UN climate summit: World leaders get good gyaan

UN climate summit: World leaders get good gyaan

The largest gathering of world leaders on climate change opens at the United Nations on Tuesday amid calls for action to put the planet on course toward reversing global warming.

United Nations: The largest gathering of world leaders on climate change opens at the United Nations on Tuesday amid calls for action to put the planet on course toward reversing global warming.

UN Secretary General Ban Ki-moon is hosting the summit of 120 leaders, the first high-level gathering since the Copenhagen conference on climate change ended in disarray in 2009.

Diplomats and climate activists see the event as crucial to building momentum ahead of the Paris conference in late 2015 that is to yield a deal on reducing greenhouse gas emissions after 2020.

But no-shows from the leaders of China, the world's biggest polluter, and India, the number three carbon emitter, are casting a cloud over the event.

"Climate change is the defining issue of our time. Now is the time for action," said Ban on the eve of the meeting opening at UN headquarters.

Ban is to kick off the summit alongside former US vice president and climate crusader Al Gore, Hollywood celebrity Leonardo DiCaprio, Chinese actress Li Bingbing and Rajendra Pachauri, head of the UN climate panel, which won the Nobel peace prize in 2007.

Leaders then take turns at the podium, from President Barack Obama representing the world's second biggest polluter to Prime Minister Enele Sopoaga of the Pacific island-nation of Tuvalu, which faces the prospect of being wiped out by rising sea waters.

China is sending Vice Premier Zhang Gaoli while India will be represented by Environment Minister Prakash Javadekar.

Real commitments?

Despite much enthusiasm from climate activists for the summit's potential to create impetus, some see the event as falling short of what is needed to get serious about the environment.

"Few governments will be in a position to make any real commitments," wrote the aid agency Oxfam in an assessment of the summit's likely outcome.

The initiatives to be unveiled by the private sector, foundations, and green groups at the summit "are helpful but few, if any, are really ground-breaking," it added.

The summit is being held after marches drew hundreds of thousands of demonstrators on the streets in cities worldwide on Sunday in a show of "people power" directed at leaders reluctant to tackle global warming.

Key players from the private sector are also stepping into the fray to trumpet their commitment to greening, with Apple CEO Tim Cook announcing on Monday that the tech giant would prioritize low-carbon growth.

"Excuses for inaction have run out. The summit can be a major milestone, but only if it delivers the real world changes that we need," said Andrew Steer, of the World Resources Institute.

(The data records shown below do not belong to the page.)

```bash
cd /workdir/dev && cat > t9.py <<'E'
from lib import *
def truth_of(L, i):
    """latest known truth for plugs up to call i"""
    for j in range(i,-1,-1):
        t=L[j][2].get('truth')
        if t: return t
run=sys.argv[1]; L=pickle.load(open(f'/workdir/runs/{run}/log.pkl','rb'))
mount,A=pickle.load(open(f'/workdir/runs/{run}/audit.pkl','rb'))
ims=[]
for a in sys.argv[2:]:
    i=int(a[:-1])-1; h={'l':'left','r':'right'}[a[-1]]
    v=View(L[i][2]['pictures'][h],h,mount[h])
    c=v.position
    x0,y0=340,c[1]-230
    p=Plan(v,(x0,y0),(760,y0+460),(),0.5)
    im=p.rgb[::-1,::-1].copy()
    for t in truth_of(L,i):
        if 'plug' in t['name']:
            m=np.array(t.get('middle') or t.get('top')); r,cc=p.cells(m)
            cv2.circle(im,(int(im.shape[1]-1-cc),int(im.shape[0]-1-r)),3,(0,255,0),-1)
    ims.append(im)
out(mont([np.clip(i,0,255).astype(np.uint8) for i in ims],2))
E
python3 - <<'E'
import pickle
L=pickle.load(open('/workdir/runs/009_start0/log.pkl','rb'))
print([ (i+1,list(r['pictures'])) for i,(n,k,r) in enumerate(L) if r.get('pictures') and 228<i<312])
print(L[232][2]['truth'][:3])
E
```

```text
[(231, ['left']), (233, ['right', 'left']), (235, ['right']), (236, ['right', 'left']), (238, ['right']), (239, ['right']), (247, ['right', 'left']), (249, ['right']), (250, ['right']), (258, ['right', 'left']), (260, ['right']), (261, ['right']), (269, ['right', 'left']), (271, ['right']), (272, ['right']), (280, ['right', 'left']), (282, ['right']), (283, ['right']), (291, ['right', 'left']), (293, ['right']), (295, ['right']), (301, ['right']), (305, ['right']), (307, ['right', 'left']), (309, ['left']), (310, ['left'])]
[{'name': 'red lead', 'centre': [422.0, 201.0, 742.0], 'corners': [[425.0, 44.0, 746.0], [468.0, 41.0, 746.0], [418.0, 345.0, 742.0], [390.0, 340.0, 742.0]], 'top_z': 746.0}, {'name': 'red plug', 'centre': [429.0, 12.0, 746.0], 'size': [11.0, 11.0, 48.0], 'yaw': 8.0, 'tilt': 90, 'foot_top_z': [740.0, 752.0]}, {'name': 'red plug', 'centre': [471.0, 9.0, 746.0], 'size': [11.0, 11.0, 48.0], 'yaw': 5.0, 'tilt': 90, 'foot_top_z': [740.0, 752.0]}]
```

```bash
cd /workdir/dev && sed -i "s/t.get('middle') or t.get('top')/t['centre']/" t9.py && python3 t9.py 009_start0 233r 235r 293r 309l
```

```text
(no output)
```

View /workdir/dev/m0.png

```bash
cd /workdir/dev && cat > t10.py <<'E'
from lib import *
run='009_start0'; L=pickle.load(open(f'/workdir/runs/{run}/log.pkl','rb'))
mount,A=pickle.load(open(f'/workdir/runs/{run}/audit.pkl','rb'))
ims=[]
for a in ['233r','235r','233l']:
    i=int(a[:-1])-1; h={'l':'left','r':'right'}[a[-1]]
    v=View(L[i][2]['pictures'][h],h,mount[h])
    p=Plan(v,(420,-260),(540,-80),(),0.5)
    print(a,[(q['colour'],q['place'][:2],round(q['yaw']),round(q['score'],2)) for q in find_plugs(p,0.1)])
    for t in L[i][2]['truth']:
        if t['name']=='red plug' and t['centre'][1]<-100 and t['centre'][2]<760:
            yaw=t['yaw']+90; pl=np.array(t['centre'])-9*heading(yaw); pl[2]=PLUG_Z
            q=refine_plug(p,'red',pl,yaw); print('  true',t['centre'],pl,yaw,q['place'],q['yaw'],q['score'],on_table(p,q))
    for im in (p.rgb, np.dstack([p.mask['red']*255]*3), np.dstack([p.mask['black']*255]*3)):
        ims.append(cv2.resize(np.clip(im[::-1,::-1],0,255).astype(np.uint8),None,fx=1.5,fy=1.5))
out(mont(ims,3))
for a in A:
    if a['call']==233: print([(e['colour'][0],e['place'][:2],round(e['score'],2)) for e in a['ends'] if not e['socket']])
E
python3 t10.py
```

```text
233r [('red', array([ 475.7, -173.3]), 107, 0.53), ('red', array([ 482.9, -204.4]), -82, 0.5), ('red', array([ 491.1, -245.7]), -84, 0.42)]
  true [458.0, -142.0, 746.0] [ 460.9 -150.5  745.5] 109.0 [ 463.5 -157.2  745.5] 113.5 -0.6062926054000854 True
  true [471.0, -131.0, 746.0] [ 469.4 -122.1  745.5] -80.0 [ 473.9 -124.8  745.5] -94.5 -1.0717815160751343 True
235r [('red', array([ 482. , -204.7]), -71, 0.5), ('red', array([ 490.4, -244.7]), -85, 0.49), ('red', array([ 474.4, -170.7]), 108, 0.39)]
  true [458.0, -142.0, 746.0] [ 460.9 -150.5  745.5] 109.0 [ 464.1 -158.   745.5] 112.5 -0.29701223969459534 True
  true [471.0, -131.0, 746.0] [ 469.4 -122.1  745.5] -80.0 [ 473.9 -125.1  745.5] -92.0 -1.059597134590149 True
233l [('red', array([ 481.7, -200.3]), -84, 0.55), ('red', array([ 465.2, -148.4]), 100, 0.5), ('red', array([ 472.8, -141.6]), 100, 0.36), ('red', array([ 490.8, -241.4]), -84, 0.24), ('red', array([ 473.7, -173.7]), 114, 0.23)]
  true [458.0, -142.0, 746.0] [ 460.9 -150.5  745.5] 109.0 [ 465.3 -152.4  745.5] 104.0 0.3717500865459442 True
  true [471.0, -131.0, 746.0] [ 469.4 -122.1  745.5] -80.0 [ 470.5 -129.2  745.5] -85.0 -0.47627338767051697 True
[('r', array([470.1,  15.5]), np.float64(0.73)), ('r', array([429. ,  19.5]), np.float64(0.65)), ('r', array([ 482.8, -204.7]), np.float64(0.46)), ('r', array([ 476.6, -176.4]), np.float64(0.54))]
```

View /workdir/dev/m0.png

The summit talks are separate from the negotiations held under the UN Framework Convention on Climate Change (UNFCCC), which will culminate with the Paris conference in December 2015.

The United Nations is seeking to limit global warming to two degrees Celsius (3.6 degrees Fahrenheit) over pre-industrial levels, but scientists say current emission trends could hike temperatures to more than twice that level by century's end.

One recent report warned that a surge in carbon dioxide levels had pushed greenhouse gases to record highs in the atmosphere, increasing at their fastest rate in 30 years in 2013.

The 1997 Kyoto Protocol, the first international agreement to reduce emissions, has commitment periods, the last of which expired in 2012. But it has since been renewed. However the protocol was never ratified by the United States.

Attempts to negotiate a new treaty ended in fiasco at the Copenhagen conference in 2009 and the pressure is on to avoid a repeat of that failure at the UN talks in Paris next year.

"The message from the climate summit and the message going forward to Paris is that it's not business as usual with a little bit of green attached," UN climate envoy Mary Robinson told AFP in an interview.

"It's changing course."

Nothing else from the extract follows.